As with many mental illnesses, eating disorders are not well understood by our society. They are not fads, phases, or ‘diets gone wrong’. Assumptions abound about the sort of people who are affected, and images we see online don’t help address the reality.
While estimates suggest eating disorders affect more than 1.25 million people in the UK, the true figure could be far higher. This is because stigma and misconceptions can make it harder for people and their families to seek support in the first place – meaning the illness goes on for longer and recovery becomes a much more difficult process. These illnesses require urgent care before they become so entrenched that hospitalisation is needed to save a life.
Eating disorders do not discriminate and we need to break down the barriers to early support, regardless of background or geography. Representing a rural constituency and replying to correspondence from affected families, I was shocked by how little has been done in Scotland to extend services away from cities.
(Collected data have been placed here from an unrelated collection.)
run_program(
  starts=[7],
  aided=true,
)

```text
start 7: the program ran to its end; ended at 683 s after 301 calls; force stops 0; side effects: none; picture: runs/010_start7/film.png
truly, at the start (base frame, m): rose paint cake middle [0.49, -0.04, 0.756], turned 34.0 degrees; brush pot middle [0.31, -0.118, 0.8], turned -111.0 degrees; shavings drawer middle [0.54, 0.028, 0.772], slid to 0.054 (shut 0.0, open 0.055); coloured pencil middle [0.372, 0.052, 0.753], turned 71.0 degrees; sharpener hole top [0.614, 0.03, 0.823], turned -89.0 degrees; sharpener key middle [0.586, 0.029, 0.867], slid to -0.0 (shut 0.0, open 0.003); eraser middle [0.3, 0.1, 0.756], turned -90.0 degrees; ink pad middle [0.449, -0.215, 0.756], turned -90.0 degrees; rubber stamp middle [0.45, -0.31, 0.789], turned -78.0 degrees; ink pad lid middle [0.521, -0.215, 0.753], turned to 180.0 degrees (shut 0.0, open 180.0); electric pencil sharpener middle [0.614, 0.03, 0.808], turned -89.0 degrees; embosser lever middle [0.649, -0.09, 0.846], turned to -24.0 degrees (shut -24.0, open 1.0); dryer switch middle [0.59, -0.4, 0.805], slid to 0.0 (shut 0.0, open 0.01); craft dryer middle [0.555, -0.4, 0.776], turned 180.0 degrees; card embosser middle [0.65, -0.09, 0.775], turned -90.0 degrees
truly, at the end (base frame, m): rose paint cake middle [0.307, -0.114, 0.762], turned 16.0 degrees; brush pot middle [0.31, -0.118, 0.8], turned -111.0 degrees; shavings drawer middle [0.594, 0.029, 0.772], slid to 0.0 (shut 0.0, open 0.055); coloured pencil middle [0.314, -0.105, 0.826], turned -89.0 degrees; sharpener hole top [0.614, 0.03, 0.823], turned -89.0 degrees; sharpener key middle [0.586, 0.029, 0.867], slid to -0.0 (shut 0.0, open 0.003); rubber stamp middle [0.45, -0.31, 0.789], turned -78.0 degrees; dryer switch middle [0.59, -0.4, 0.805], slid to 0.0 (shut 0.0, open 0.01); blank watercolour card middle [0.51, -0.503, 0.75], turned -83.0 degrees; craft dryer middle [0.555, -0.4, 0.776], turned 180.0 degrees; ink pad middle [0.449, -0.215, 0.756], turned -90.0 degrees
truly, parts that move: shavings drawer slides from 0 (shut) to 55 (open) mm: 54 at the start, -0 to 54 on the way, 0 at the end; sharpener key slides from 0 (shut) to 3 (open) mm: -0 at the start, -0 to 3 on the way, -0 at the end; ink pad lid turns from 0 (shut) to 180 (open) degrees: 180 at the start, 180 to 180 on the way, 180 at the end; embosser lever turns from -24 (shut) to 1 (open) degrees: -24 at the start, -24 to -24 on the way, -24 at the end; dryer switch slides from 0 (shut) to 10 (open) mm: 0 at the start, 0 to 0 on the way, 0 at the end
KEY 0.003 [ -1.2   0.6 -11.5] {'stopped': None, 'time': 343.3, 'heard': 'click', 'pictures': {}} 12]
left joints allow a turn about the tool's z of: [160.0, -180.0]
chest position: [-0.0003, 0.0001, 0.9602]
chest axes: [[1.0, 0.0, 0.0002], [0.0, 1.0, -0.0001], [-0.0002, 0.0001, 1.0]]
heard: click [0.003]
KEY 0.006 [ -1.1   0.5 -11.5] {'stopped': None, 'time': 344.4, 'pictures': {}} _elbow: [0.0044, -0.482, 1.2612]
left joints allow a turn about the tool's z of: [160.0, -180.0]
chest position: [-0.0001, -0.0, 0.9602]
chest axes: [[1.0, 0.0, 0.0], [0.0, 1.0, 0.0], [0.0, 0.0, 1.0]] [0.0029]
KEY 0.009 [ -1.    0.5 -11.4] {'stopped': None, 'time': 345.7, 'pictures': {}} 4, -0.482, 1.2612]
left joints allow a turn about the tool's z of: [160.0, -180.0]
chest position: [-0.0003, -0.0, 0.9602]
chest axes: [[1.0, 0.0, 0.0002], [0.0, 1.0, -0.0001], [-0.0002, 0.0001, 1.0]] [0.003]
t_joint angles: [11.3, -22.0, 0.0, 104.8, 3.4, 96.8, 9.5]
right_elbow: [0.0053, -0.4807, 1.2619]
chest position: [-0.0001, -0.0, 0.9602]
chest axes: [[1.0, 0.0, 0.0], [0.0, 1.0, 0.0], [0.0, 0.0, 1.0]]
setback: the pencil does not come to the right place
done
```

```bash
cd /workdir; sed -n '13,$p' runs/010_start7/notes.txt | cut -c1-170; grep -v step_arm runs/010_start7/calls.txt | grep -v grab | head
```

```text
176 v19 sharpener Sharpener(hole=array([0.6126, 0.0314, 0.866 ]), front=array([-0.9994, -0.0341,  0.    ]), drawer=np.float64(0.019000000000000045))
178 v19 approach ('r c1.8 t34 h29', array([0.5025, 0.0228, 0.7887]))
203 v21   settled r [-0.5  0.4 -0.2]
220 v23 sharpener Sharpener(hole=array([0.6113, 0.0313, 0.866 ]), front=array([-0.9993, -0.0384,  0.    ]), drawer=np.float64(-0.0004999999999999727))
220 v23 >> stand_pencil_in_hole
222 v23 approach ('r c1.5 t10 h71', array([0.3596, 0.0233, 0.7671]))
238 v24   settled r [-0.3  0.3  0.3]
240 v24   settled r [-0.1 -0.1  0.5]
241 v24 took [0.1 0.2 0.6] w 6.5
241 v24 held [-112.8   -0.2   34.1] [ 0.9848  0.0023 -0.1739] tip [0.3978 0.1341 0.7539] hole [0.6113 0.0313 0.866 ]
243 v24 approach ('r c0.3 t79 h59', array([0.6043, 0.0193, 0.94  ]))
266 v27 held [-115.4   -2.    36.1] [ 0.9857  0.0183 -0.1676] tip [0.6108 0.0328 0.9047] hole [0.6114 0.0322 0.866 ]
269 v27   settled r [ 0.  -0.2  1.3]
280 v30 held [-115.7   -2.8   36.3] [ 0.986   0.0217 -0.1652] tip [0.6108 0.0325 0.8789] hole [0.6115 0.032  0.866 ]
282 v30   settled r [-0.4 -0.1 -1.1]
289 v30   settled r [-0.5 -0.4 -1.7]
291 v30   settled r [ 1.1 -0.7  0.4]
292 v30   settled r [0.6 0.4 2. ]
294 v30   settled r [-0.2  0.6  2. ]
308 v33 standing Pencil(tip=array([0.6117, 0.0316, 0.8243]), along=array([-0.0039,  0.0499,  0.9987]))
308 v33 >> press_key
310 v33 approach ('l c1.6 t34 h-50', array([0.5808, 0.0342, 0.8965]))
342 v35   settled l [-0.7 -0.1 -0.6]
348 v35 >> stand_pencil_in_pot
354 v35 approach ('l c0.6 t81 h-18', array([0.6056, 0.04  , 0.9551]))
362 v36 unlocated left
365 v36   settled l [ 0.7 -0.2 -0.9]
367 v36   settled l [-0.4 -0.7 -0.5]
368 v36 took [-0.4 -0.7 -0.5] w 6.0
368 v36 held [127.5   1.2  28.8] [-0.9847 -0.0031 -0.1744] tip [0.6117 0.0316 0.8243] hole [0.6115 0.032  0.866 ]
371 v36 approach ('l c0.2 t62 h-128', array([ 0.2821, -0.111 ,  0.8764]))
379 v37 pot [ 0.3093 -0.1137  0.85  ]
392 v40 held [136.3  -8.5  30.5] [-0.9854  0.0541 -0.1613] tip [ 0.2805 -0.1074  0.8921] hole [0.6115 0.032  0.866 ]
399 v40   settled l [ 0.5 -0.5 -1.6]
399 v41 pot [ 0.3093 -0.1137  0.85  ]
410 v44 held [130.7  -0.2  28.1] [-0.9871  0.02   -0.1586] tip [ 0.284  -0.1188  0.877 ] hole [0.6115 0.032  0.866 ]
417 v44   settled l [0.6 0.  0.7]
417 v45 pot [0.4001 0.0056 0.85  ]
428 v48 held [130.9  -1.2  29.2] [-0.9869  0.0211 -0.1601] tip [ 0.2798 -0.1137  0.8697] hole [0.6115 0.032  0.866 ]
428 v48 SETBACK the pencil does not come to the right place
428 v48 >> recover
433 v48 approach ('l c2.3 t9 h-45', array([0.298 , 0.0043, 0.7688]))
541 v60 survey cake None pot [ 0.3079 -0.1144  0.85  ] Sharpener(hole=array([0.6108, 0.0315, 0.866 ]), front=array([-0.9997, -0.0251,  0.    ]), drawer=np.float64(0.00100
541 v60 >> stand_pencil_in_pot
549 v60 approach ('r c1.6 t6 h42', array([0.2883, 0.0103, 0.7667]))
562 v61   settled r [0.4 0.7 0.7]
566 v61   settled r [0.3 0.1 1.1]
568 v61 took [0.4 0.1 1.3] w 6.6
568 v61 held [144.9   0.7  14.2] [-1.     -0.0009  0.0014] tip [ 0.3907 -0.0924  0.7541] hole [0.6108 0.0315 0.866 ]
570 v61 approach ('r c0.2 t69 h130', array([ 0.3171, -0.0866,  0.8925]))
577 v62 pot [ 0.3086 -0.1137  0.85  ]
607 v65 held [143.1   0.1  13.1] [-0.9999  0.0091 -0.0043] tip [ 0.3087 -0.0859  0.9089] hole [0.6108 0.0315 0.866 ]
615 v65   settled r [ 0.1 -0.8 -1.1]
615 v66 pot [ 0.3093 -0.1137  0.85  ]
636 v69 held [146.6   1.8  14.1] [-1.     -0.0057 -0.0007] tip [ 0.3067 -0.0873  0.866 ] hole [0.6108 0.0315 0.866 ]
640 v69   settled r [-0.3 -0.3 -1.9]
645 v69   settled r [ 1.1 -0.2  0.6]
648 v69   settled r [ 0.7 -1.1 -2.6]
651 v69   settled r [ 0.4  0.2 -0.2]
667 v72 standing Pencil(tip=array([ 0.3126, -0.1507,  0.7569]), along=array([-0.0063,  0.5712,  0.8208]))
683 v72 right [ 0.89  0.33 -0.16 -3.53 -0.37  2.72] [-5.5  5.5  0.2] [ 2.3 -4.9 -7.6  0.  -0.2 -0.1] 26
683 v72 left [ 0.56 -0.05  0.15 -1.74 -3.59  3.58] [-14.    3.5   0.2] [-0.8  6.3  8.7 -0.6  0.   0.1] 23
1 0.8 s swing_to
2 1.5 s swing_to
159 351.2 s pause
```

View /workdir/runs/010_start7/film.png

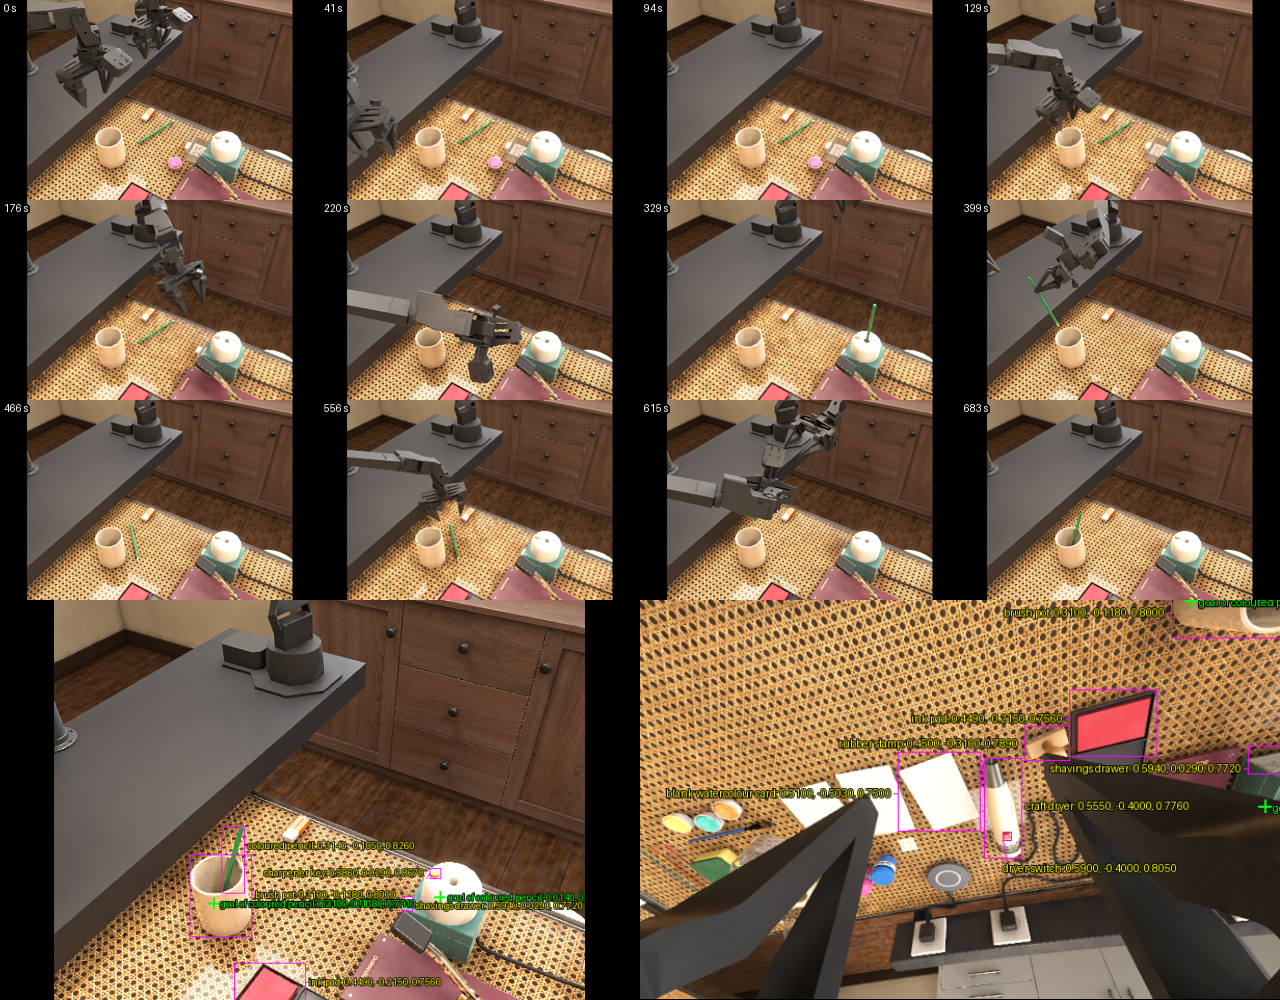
For example, one constituent had never received a home visit from a specialist in three years, as per clinical guidance, despite a fear of being observed on a webcam, or indeed leaving the house.
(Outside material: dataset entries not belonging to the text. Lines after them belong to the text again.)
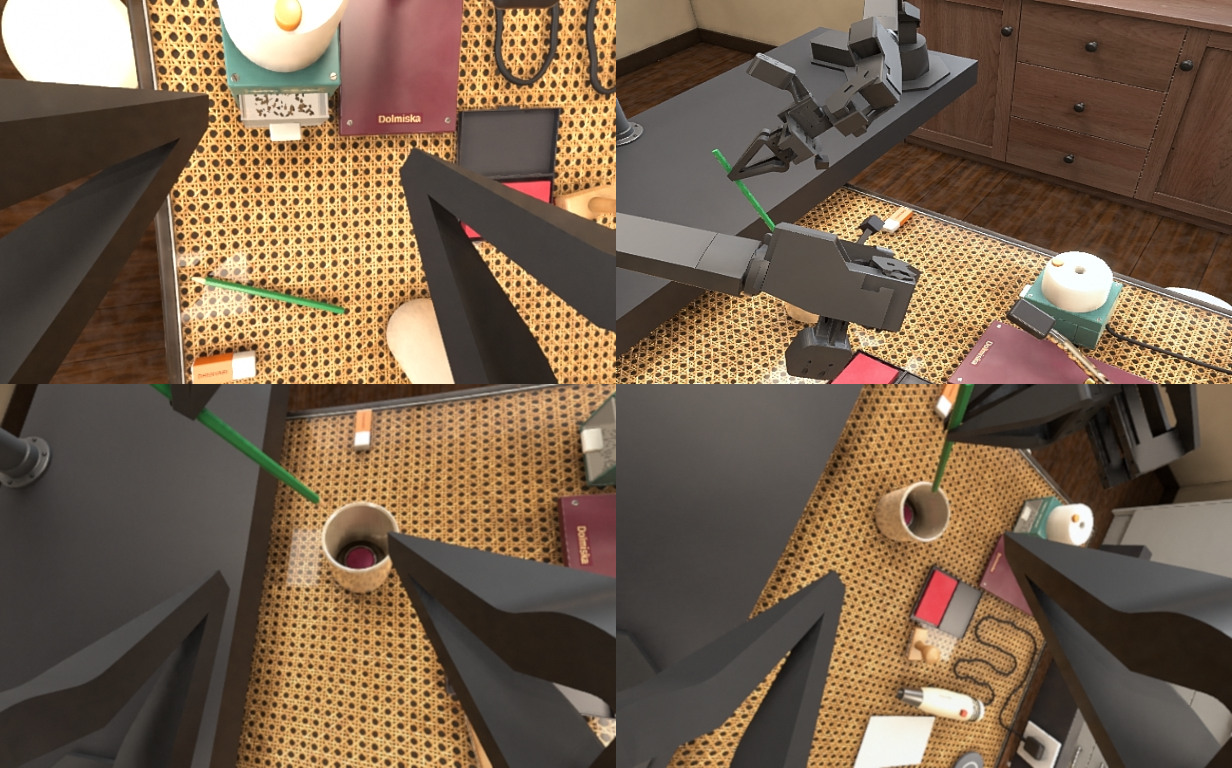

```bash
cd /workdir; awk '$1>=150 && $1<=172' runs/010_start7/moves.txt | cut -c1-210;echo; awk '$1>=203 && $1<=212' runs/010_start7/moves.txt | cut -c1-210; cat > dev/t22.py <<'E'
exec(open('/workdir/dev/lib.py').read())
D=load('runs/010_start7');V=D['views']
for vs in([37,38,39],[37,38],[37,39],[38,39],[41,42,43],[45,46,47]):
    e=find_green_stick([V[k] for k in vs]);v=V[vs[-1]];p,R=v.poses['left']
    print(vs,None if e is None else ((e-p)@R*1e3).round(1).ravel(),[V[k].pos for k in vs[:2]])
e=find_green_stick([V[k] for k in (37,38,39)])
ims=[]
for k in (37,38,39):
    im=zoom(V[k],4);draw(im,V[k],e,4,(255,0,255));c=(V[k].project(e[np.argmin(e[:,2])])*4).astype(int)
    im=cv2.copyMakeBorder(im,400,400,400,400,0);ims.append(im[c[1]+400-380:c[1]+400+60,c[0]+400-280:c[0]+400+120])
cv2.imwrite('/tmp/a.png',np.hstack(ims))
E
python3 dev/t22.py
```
In March the Scottish Government set out a “vision” for how services could look in the next five years, and there is much to commend if investment in equal geographic distribution comes true. However there is still no commitment to treatment times beyond the standard 18 weeks in Scotland.
In England last year, all ‘routine’ cases in children and young people were to be seen within four weeks and all ‘urgent’ cases within one week. While that was understandably a difficult target during the pandemic, progress to 80 and 90 percent showed that it is achievable.
And there is still more to do for those who aren’t covered by those targets. Despite the fact one in 10 eating disorder sufferers is male, it takes men and boys almost three times as long to receive a referral to treatment following their first visit to a GP as a woman. And hard though it may be to believe, more adults suffer from eating disorders than young people – again, our stereotypes about these illnesses mean older sufferers often go unnoticed.
While we talk frankly about physical problems, we struggle to do the same for mental ones; eating disorders in particular thrive on secrecy, and it is only by bringing them to the forefront of society’s collective consciousness that we can hope to show sufferers they are not alone. It is ok to speak out, it is ok to ask for help.